Our first two entrees were vegetarian, but Chef Kunal Patel showed he was adept with fish and meat too, with a non-vegetarian platter of Murg Kali Mirch Tikka, Bengali Machli, and Adraki Lamb Chops. If you are a fan of the tandoor way of cooking meats, you will love the Murg Kali Mirch Tikka. Tender chunks of chicken with a peppery marinade that tingles on the tongue with the smoky flavour from cooking in the piping hot tandoor. The Bengali Machli was like no other Indian fish dish I can recall tasting. I loved the mustard flavour that hits the palate first and then the coriander and garlic comes through. It was a new flavour and tasted so good! Lastly, unmistakable lamb chops which invites the diner to just pick up the chop and eat the meat off the bone; which I did. Although the fiery reds of the lamb chop could be intimidating, it’s not hot at all, with a balanced harmony between the chilli, garlic and ginger. Finger licking good for sure!
Moving onto mains, our first dish to arrive is a Kaddu Ke Kofta. Smoked pumpkin and feta cheese, that’s fashioned into dumpling-sized balls and presented in a cashew gravy. A beautiful thick gravy, that’s silky smooth in texture, creamy and delicately spiced. There are hints of cumin, and turmeric. The little dumplings are soft and just that little bit chewy with the flavours of the pumpkin and tangy flavour of feta. Again, like the entrees that preceded this one, totally new to me and thoroughly enjoyable.
With our tummies quickly filling, we sampled one last main dish which was a Meen Kuzhambu. Now, this is a dish that had lots of familiarity. These were the flavours of s0uthern India. Curry leaves, chillis, and coconut are flavours in a curry I am very familiar with, and with fish they work wonderfully well. Add in mustard seeds that are flash fried with the curry leaves, you get amazing aromas that come from the fish curry. There are hot and sour flavours with the injection of tamarind. I particularly loved crunching through the whole fried chilli which breaks up the smooth texture of the curry and adds in a layer of heat. Chunks of fish absorb the characteristics of the spice yet maintain the flavours of the sea.
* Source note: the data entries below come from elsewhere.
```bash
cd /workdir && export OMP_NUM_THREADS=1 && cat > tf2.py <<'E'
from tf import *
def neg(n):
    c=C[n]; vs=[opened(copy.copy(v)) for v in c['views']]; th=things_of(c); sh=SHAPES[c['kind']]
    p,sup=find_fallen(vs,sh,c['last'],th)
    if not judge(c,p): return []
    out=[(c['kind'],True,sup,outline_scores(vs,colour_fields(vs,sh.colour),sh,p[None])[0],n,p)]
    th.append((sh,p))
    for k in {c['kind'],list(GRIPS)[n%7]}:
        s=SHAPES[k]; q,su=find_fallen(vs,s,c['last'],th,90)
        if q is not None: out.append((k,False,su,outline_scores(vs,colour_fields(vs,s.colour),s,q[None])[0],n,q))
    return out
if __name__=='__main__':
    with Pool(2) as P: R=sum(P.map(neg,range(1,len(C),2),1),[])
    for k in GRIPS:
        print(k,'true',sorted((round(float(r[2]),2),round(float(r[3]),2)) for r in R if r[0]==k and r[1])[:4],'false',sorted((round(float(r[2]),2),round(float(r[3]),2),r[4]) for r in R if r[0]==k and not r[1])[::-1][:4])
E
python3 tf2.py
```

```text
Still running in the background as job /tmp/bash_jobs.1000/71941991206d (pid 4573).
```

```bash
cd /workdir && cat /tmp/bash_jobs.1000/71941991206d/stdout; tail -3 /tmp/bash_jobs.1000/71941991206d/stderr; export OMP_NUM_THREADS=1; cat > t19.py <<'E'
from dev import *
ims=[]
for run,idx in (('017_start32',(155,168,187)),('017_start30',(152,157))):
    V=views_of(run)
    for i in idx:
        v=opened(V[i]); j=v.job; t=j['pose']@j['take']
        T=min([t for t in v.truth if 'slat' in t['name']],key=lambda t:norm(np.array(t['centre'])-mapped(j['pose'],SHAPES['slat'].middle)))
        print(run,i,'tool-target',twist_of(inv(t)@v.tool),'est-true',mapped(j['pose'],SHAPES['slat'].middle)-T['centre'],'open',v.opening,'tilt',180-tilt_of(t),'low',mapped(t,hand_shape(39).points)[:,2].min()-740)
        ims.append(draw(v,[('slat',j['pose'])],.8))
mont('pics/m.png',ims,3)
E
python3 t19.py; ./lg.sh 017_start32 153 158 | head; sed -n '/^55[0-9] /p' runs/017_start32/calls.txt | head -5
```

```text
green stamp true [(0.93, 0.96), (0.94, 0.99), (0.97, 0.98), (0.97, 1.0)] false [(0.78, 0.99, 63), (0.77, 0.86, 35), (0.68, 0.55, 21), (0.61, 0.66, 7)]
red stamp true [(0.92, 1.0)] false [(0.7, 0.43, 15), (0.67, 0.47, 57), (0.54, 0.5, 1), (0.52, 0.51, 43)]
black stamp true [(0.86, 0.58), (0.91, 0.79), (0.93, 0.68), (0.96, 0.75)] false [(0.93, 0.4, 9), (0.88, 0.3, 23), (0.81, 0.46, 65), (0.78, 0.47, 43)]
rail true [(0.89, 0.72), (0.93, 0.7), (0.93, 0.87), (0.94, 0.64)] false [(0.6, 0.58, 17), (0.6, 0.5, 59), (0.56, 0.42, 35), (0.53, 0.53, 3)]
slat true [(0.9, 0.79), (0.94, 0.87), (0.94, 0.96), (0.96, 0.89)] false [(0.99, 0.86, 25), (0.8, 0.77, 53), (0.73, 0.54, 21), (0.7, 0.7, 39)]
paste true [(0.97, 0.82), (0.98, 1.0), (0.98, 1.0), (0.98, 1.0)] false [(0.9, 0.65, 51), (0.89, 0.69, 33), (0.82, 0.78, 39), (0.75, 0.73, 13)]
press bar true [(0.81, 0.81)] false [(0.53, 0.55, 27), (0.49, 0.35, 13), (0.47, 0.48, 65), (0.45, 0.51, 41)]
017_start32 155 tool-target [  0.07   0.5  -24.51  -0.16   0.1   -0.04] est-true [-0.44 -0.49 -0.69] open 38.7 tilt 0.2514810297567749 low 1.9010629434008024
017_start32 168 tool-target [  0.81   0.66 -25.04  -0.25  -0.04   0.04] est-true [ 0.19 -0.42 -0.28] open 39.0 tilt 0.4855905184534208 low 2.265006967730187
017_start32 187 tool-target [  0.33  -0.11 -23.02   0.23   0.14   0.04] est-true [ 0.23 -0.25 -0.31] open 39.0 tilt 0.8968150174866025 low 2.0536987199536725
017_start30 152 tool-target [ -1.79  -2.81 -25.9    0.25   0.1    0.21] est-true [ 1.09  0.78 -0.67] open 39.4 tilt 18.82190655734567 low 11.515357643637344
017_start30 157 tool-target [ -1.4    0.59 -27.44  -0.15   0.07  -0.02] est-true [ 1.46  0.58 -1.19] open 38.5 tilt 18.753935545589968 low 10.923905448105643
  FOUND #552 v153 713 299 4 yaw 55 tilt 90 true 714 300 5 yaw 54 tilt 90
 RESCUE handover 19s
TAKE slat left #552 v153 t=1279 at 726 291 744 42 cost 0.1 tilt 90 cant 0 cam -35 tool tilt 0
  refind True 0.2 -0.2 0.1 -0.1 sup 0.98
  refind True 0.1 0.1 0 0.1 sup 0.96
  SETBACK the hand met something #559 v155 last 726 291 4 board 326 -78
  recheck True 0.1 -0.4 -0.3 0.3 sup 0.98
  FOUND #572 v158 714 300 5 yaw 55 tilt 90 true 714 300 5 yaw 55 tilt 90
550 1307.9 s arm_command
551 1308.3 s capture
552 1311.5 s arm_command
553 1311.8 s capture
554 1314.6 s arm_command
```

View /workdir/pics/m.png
Beautifully presented entrees, and mains packed with flavour, that were beautifully balanced with spices and marinade, had been the order of our evening thus far. It all led up to a spectacular dessert. I loved the presentation of the chocolate samosas with a vanilla bean ice cream. The caramel sugar seat was definitely eye-catching, and sugar work sublime. Not something you would expect on an Indian menu, but then that’s where Banarasi Babu excels. The parcels of pastry were crunchy to bite into, revealing a rich chocolate flavour with chopped up pistachio chunks. Chocolate and ice-cream are perfect partners and the ice cream is smooth and creamy. It’s the perfect, and spectacular, end to our dining experience.
Banarasi Babu has set a standard for others to follow in the north-west. Warm and welcoming service, and the kitchen can cater to those of you intimidated by the heat by dialing it down if need be, or you could do as we did and leave it to Chef Kunal to deliver his interpretation of each dish so that it remained authentic. It’s huge dining area means that it can cater to those looking to host a special event or celebration. I can’t wait to take a few friends or family when they next visit Sydney to Banarasi Babu and try the rest of their progressive Indian menu.